3.Active involvement means collaboration and jointly undertaken responsibilities at all stages of the decision-making process. It may be described as a situation where the representatives of the public sit at the same table with government representatives and where the initiative can come from both sides.

Arnstein (1969) – Ladder of PP

It is obvious that to have an efficient PP, the citizens should have access to the right and timely information so as to have consultation and active involvement. However, the access to information which is a fundamental pillar for good governance as well as an effective tool against corruption in turn requires the adoption of the Freedom of Information Act which is long overdue. While many jurisdictions have adopted a more or less similar legislation to the Freedom of Information Act enacted by the UK in 2000, Mauritius is still in the process of enacting one. It is to be noted that in the Government Programme 2015-2019 the present Government had promised: “A Freedom of Information Act will be brought forward to promote transparency and accountability in public administration and more particularly in contract allocations.

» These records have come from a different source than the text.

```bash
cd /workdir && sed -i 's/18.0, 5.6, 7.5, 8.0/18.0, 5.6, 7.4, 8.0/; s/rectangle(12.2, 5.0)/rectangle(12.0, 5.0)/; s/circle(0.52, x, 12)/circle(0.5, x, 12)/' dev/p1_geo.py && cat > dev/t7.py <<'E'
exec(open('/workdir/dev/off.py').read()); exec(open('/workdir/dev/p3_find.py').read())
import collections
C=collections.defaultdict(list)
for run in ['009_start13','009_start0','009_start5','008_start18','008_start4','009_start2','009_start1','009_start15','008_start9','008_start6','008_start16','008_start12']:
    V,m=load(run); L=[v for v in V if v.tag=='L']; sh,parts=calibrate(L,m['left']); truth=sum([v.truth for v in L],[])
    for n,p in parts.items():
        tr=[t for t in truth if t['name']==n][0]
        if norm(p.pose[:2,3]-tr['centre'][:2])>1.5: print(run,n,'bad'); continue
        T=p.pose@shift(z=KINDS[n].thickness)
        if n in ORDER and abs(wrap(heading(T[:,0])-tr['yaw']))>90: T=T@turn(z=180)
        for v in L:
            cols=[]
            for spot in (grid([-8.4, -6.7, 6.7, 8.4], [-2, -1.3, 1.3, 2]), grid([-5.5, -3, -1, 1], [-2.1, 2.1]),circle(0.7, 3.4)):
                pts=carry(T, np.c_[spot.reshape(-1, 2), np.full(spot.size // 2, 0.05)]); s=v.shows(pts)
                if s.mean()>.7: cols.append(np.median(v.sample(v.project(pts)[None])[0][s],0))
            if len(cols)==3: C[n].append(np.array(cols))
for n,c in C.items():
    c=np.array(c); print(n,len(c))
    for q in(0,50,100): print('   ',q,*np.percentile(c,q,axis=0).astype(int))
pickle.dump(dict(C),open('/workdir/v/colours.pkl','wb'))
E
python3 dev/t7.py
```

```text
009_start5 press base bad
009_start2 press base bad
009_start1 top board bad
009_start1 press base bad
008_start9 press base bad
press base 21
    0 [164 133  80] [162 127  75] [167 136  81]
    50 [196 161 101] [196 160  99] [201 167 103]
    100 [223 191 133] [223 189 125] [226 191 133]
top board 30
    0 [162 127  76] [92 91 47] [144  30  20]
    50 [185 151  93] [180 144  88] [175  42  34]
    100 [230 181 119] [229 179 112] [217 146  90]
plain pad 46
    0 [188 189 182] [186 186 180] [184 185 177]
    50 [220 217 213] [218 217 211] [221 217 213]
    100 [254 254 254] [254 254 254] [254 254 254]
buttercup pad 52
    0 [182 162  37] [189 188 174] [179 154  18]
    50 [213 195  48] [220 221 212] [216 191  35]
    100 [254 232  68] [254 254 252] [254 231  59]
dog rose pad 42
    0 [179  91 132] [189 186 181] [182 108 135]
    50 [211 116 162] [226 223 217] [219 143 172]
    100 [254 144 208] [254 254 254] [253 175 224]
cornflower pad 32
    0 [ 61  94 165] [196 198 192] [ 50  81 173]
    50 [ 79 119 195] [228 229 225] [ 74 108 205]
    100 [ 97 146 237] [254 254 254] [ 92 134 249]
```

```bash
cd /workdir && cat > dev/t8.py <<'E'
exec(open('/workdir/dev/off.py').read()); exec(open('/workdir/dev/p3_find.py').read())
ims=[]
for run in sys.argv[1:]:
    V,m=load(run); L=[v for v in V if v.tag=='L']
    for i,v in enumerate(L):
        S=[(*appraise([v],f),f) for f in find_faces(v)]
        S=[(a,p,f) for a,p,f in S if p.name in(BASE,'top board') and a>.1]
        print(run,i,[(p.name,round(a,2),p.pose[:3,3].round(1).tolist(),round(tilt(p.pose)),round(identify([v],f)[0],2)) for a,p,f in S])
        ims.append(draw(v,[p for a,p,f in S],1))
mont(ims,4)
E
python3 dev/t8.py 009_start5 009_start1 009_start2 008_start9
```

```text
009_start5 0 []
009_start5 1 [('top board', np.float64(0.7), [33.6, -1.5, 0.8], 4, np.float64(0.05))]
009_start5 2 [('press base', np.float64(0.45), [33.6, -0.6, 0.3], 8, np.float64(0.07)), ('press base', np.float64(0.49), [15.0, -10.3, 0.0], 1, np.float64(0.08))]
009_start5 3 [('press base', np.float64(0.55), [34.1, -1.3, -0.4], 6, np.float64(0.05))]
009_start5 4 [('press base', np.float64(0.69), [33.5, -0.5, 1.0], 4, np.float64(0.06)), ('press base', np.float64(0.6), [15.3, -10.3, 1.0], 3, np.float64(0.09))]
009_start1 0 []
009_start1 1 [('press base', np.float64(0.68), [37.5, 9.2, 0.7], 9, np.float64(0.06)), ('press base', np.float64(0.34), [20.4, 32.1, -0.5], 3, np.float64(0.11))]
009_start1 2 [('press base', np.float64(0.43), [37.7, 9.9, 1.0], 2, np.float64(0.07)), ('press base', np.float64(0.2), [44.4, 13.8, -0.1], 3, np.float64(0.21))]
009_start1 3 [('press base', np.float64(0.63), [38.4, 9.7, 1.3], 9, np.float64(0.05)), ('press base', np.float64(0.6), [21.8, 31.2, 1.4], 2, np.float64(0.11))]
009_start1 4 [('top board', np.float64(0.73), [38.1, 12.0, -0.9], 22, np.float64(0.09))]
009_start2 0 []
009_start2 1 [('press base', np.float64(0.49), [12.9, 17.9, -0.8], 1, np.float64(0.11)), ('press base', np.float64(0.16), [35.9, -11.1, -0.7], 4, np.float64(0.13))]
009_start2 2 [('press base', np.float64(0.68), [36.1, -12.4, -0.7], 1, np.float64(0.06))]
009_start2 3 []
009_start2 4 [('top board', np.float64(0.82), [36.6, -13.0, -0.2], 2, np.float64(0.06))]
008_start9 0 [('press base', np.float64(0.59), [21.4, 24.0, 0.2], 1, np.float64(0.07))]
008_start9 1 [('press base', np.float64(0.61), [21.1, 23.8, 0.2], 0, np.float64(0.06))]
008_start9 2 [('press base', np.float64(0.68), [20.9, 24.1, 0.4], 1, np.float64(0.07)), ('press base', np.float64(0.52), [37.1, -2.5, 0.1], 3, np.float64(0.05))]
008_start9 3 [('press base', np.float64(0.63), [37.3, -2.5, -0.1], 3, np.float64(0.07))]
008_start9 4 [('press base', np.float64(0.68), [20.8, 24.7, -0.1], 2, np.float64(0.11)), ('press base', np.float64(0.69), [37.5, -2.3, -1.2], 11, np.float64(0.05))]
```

Challenges of Public Participation

However, I would caution that PP is not easy. A number of challenges can be obstacles to an efficient PP. These will include among others the high cost factor, the delay in taking the necessary right decision, the technical issues not necessarily understood by all the citizens, the culture gap between government officials and the citizens, the complex protocol for carrying out the PP process and a lack of will power from the government. Identifying and addressing these barriers is imperative prior to embarking on PP in decision-making.

I would also hasten to point out that I am not against development, but against Unsustainable Development which privileges only a few, but does not care for the masses and the present and future young generations at large. Sustainability can only be guaranteed by PP. Imagine what it would have been like if Government had allowed the population to participate in the development of the Metro Express project! It would have been one of a kind! A Government that works alongside its people by getting its projects endorsed is always a winner.

As the saying goes – Never underestimate the Power of the Common Man.